Die Beklagte hat mit ihrer Berufung Erfolg.
Die Berufung ist zulässig.
Sie ist fristgerecht eingereicht worden (§ 517 ZPO) und erreicht trotz der Beschränkung
des Rechtsmittels die erforderliche Berufungssumme (§ 511 Abs. 2 Nr. 1 ZPO).
Die Berufung ist begründet.
A. Freistellungsanspruch dem Grunde nach
Die Berichterstattung der Beklagten vom 09. August 2008 hat rechtswidrig und
schuldhaft das allgemeine Persönlichkeitsrecht (Art 2 Abs. 1 GG, §§ 823 Abs. 1, 1004, 12
BGB analog) des Klägers verletzt; hierüber besteht zwischen den Parteien kein Streit
(mehr).
1. Dem Kläger steht daher gegen die Beklagte ein Anspruch auf Freistellung (§ 257 BGB)
von den für eine Abmahnung bzw. ein Abschlussschreiben angefallenen Anwaltskosten
aus § 823 Abs. 1 i.V.m. Art. 1 Abs. 1, 2 Abs. 1 GG zu. Die Kosten der Rechtsverfolgung
und deshalb auch die Kosten eines mit der Sache befassten Rechtsanwalts, soweit sie
zur Wahrnehmung der Rechte erforderlich und zweckmäßig waren, gehören
grundsätzlich zu dem wegen einer unerlaubten Handlung zu ersetzenden Schaden (vgl.
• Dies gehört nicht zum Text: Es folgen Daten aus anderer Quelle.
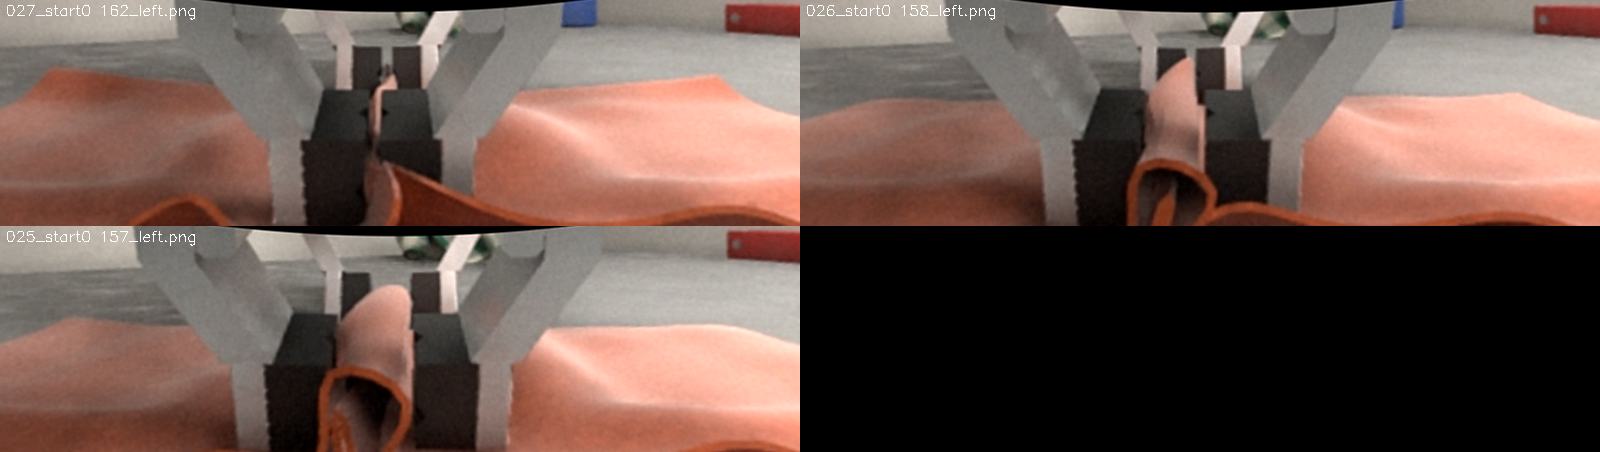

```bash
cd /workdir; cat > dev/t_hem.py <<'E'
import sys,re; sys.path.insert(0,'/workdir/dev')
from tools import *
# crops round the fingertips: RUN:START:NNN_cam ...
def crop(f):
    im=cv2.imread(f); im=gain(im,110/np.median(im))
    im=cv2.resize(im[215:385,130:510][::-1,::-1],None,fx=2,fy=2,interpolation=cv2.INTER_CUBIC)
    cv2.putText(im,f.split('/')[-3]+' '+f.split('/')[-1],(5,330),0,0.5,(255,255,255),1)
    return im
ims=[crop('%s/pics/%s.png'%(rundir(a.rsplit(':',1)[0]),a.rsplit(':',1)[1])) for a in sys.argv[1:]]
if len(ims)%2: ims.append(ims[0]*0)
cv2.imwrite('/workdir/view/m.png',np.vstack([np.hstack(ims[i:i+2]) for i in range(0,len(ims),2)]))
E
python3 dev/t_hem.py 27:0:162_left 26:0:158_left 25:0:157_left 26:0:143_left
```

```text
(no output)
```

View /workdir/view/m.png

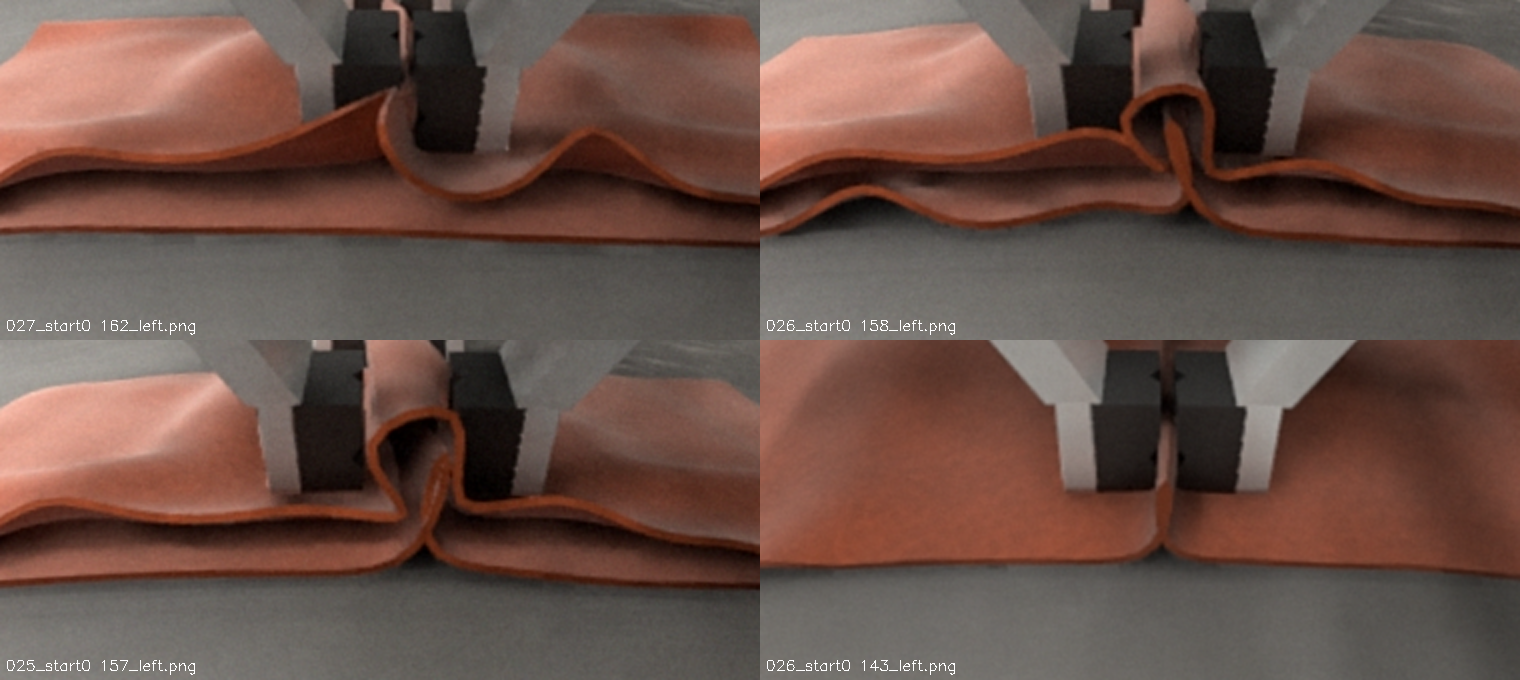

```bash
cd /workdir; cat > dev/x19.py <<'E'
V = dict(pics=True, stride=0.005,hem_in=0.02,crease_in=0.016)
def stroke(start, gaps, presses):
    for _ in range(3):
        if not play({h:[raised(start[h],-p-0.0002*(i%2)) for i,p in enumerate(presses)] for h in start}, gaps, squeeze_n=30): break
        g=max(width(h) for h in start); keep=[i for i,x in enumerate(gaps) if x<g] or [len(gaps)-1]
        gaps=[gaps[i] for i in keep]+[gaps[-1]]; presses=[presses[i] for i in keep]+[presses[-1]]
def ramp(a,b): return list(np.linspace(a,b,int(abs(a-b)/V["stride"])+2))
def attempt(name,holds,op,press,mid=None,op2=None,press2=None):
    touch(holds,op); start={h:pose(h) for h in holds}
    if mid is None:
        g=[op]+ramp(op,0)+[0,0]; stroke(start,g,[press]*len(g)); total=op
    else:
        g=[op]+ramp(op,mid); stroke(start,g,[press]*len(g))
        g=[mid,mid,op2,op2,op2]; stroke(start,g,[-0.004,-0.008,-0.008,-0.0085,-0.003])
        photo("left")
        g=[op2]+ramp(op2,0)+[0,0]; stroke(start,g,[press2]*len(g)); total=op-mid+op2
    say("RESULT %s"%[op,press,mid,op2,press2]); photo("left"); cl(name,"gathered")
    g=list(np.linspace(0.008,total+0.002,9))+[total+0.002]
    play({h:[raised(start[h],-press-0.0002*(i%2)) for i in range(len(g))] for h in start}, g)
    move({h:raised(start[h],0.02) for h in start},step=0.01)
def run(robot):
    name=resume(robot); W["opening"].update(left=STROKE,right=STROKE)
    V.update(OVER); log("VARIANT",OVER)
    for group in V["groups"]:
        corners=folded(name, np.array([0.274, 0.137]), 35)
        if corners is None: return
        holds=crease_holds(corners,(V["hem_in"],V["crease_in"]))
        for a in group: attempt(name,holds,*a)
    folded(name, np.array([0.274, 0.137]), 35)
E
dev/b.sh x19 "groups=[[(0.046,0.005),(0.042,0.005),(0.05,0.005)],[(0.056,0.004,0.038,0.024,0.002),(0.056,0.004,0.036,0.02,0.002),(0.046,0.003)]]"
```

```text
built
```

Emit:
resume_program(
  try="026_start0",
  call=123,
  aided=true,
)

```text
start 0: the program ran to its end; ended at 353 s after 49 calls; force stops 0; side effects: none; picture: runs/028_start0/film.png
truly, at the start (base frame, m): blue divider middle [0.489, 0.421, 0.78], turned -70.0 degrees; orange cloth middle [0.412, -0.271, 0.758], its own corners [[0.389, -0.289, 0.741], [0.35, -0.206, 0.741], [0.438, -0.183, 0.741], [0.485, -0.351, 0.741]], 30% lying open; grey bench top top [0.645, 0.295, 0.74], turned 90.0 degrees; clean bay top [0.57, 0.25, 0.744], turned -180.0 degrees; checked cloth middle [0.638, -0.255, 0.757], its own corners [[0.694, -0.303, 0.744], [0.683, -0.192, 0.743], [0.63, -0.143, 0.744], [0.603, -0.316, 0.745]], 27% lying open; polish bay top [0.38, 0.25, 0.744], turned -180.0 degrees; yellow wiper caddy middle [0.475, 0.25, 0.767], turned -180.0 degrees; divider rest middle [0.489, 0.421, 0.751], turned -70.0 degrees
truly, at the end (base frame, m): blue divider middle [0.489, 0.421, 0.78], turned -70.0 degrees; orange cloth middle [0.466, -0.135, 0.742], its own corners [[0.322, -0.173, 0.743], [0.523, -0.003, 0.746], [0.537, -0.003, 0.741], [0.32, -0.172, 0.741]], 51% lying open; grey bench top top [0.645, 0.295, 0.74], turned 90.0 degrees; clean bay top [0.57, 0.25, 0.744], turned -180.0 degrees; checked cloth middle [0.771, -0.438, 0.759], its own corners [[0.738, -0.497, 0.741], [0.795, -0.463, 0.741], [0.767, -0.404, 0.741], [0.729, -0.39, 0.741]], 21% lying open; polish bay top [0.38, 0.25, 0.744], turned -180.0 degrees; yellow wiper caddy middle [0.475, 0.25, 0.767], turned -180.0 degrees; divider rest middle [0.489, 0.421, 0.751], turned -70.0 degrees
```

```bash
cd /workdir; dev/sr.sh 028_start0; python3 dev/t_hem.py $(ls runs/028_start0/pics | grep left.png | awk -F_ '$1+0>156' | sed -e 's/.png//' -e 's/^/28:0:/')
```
BGHZ 127, 348, 350; BGH AfP 2008, 189). Dementsprechend wird von den Parteien
auch nicht weiter in Frage gestellt, dass die Beklagte wegen der abgemahnten
Veröffentlichung zur Freistellung von den notwendigen Rechtsanwaltskosten verpflichtet
ist.
2. Der Freistellungsanspruch für die Gebührenforderungen seines
Prozessbevollmächtigten steht dem Kläger dem Grunde und/oder der Höhe nach nur
insoweit zu, als die Abmahnung und das Abschlussschreiben zur Durchsetzung seines
Unterlassungsanspruchs erforderlich war.
a) Der Senat (KGR Berlin 2008, 237f; ferner Kammergericht vom 3. April 2008 zu 10 U
245/07 = KGR Berlin 2008, 920, 922) hat allerdings das Risiko einer unberechtigten
Gebührenrechnung dem Schädiger zugewiesen und diesem auferlegt, sich – ggf. nach
einer Abtretung etwaiger Erstattungsansprüche des Geschädigten gegenüber seinem
Prozessbevollmächtigten (§ 255 BGB) – die zu Unrecht oder zuviel bezahlten Beträge
vom Rechtsanwalt erstatten zu lassen.
Hiernach musste sich der Geschädigte ein etwaiges Fehlverhalten des Rechtsanwalts bei
der Abrechnung nicht zurechnen lassen, weil dieses den Kausalzusammenhang
zwischen schädigender Handlung und Schadenseintritt (Gebührenabrechnung) nicht
unterbrechen könne (vgl. auch Palandt-Heinrichs, 68. Auflage, 2009, Vorb vor § 249
BGB, RN 73 m.w.N.). Es kam insoweit grundsätzlich allein darauf an, ob die Beauftragung
des Rechtsanwalts aus der Sicht des Geschädigten zur Wahrnehmung seiner Rechte
erforderlich und zweckmäßig war (BGH NJW 2006, 1065). Hieraus folgte, dass die Frage
der Berechtigung der Gebührenforderung in diesen Fällen nicht im Verhältnis zum
Mandanten, sondern im Verhältnis Schädiger – Rechtsanwalt zu klären war, der
Geschädigte jedoch – je nach den Umständen des Einzelfalls – selbst objektiv
unberechtigte Gebühren zunächst vom Schädiger erstattet verlangen konnte.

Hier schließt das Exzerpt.